Les défis de l'eau et de l'assainissement dans le monde n'ont rien d'insurmontable. Les résoudre va demander une volonté politique soutenue, où les gouvernements devront mettre en place des services des eaux efficaces afin de s'assurer que les fonds publics soient utilisés aussi efficacement que possible. De même l'opinion publique doit reconnaître qu'elle peut bénéficier d'une meilleure gestion de l'eau, à condition de contribuer par l'impôt, les taxes et les transferts.
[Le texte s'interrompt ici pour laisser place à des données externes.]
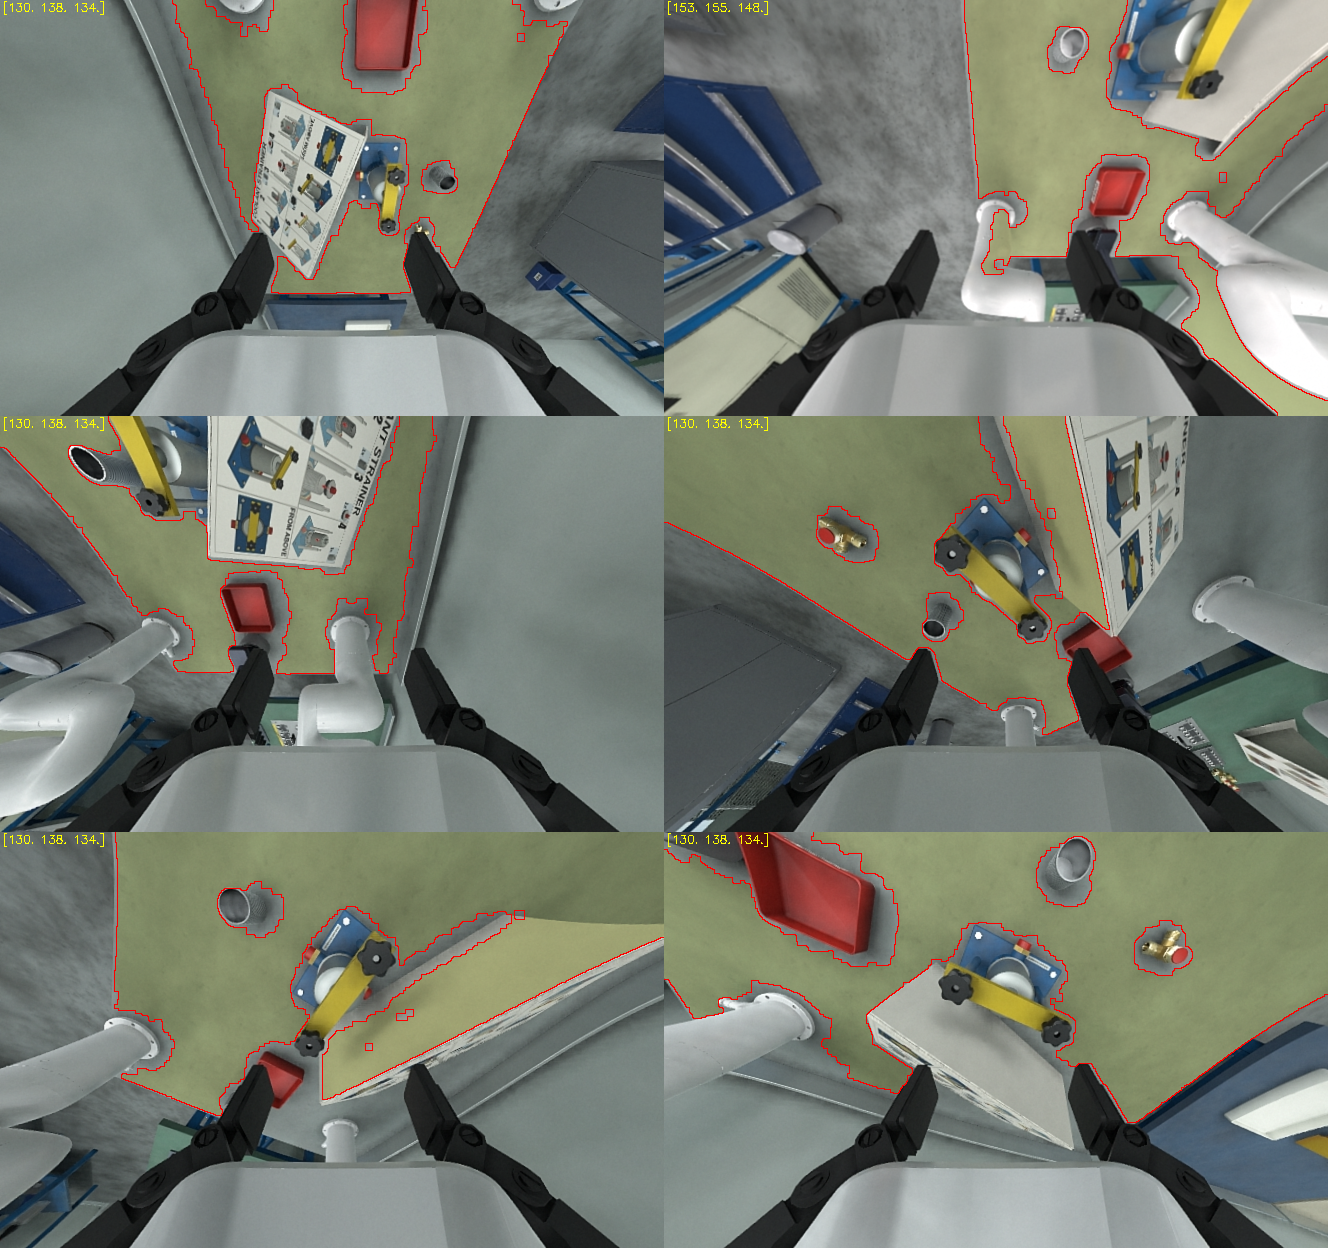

Pour leur part, les médias doivent souligner les avantages des systèmes d'approvisionnement en eau et les systèmes de gestion des eaux usées en état de marche et tenir les politiciens et les bureaucrates pour responsables quand ils ne parviennent pas à remplir leur fonction. Enfin les professionnels de l'eau doivent abandonner leur précédent objectif de fourniture d'eau, pour adopter une nouvelle tâche : celle de fournir une eau meilleure et plus durable.
Étant donné que dans une génération, l'échec à relever le défi de l'eau pourrait provoquer une crise mondiale d'une ampleur sans précédent, ces efforts ne sauraient être plus urgents.